When Forster was founded in 1996, it was with a clear purpose: to use the power of communications to protect and improve lives.
Thirty years on, with more evidence at our disposal, and a vastly different media, social and commercial infrastructure around us, the need for a progressive agency model feels more urgent than ever.
Across ever more complex social and environmental challenges, three questions continue to guide how we work and why it matters.
Encouraging action, not just awareness
In 1996, PR was largely about awareness. Advertising Value Equivalent was king, and the assumption was simple: give people the right information, and good decisions would follow.
We now know that’s not enough. Decades of behavioural science show that decisions are shaped by emotion, context and inequality, not just facts. People operate in crowded, often contradictory environments, and one-size-fits-all messaging rarely drives sustained change.
This shift in thinking began decades ago. In the early 2000s, we moved beyond traditional media relations to promoting flu immunisation through trusted community spaces like bingo halls, and helped integrate a breastfeeding storyline into BBC’s EastEnders to help normalise the behaviour in everyday life.
Our original Think-Act-Change model reflected this evolution, moving communications from being noticed to being useful. Today, that approach has developed into a more sophisticated audience engagement journey, focused on outcomes and impact at individual, organisational and societal levels.
With digital tools now offering far more insight into behaviour, success can no longer be measured by column inches alone. The defining question is: what do we want people to do as a result of receiving this communication?
From broadcast to shared platforms
In the mid-1990s, communications were largely one-way. Authority figures spoke, audiences listened.
Trust no longer comes with a title – it needs to be earned. People expect honesty, transparency and relevance, and they are quick to disengage from communications that feel overly certain, detached or one-sided.
In response, there has been a shift towards combining research-driven expertise with lived experience. Rather than organisations speaking on behalf of individuals, there is growing emphasis on elevating people’s own voices through shared platforms.
This shift is delivering stronger engagement and better outcomes, but it also brings responsibility. As more individuals share their experiences, particularly those who are marginalised or have faced trauma, safeguarding and support must be built in from the outset. The question of who ultimately benefits from storytelling is key to ensuring it is empowering rather than extractive.
Enabling nuance in an always-on world
Perhaps the most visible change between 1996 and 2026 is the transformation of the channels we use.
Where print and broadcast once dominated, we now operate in a continuous, platform-driven ecosystem. Information moves faster, attention is fragmented, and content is shaped by commercial pressures such as clicks, subscriptions and algorithms.

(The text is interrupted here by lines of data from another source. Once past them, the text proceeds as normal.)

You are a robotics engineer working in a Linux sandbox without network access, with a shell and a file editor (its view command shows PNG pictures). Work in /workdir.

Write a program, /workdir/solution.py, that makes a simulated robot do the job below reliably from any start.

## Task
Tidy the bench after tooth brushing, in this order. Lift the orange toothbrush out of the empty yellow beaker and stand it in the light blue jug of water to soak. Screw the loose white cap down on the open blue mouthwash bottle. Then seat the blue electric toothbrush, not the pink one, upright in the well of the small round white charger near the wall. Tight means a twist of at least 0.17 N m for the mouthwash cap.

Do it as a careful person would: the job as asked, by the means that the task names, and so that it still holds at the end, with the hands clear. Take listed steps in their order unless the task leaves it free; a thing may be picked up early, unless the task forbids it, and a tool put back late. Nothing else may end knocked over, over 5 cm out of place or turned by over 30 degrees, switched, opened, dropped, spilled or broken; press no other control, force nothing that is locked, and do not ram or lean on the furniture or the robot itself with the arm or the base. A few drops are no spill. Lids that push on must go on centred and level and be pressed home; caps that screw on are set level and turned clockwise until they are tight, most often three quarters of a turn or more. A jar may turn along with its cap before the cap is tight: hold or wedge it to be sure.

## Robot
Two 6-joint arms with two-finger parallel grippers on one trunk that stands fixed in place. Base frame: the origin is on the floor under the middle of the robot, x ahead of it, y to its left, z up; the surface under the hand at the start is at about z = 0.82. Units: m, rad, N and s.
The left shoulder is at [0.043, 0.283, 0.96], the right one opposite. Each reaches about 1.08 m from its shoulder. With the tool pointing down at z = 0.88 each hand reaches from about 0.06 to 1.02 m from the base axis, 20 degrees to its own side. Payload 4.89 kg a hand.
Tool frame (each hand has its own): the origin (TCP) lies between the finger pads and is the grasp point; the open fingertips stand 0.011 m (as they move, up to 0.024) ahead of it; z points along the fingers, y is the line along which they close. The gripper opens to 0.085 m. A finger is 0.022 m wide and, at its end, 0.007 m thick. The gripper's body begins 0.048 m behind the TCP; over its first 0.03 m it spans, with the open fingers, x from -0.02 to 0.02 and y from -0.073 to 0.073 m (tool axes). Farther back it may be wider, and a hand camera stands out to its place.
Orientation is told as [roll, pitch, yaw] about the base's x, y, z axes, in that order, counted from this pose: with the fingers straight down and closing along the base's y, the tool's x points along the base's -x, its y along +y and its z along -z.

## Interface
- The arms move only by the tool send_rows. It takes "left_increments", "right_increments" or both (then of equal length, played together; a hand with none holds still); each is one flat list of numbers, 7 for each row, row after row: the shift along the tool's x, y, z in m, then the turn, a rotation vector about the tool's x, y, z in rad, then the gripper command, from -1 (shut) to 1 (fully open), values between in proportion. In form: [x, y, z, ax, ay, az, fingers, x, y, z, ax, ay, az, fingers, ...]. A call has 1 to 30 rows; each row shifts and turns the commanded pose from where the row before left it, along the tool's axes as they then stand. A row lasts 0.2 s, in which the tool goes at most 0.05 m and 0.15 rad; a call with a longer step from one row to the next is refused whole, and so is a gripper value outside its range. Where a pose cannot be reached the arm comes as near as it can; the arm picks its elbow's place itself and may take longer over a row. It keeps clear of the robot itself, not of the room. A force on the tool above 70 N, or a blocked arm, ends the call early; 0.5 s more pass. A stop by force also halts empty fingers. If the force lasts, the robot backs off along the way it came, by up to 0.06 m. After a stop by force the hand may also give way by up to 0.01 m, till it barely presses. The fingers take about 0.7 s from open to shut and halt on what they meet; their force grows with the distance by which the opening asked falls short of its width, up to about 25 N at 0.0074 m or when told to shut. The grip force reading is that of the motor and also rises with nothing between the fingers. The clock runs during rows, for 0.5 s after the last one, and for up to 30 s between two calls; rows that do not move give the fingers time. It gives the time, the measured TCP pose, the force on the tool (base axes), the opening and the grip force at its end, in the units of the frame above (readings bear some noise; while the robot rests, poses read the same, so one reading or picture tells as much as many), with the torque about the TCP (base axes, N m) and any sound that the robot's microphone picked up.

At the same time, influence has become decentralised. Individuals, creators and community leaders can now shape opinion and behaviour at scale, often with greater reach and trust than institutions. This creates huge opportunities for mobilisation and learning, but also accelerates misinformation, polarisation and fatigue.
For organisations working on complex social and environmental issues, this raises a consistent focus on adding light, not heat. It can mean silence rather than amplification and steadiness rather than speed. The question of how we communicate responsibly is needed more than ever in environments that reward immediacy over nuance.
In response, we are seeing renewed value in approaches that create space for deeper engagement: long-form content, face-to-face experiences and curated discussions. After a hiatus, we’ve returned to tactics like immersive site visits and closed forums – formats that allow for dialogue, reflection and understanding.
In this context, how we communicate is just as important as what we say.
The enduring essence
Thirty years on, the tools and channels of communications have changed beyond recognition. Media relations are no longer the centre of gravity; they are one part of a much broader ecosystem.
Yet the core principle remains the same. Effective communications are rooted in understanding people’s realities, respecting their choices and enabling meaningful action. It’s about choosing impact over noise, trust over tactics, and long-term change over short-term attention.
That belief remains at the heart of our work and will continue to guide us for the next 30 years.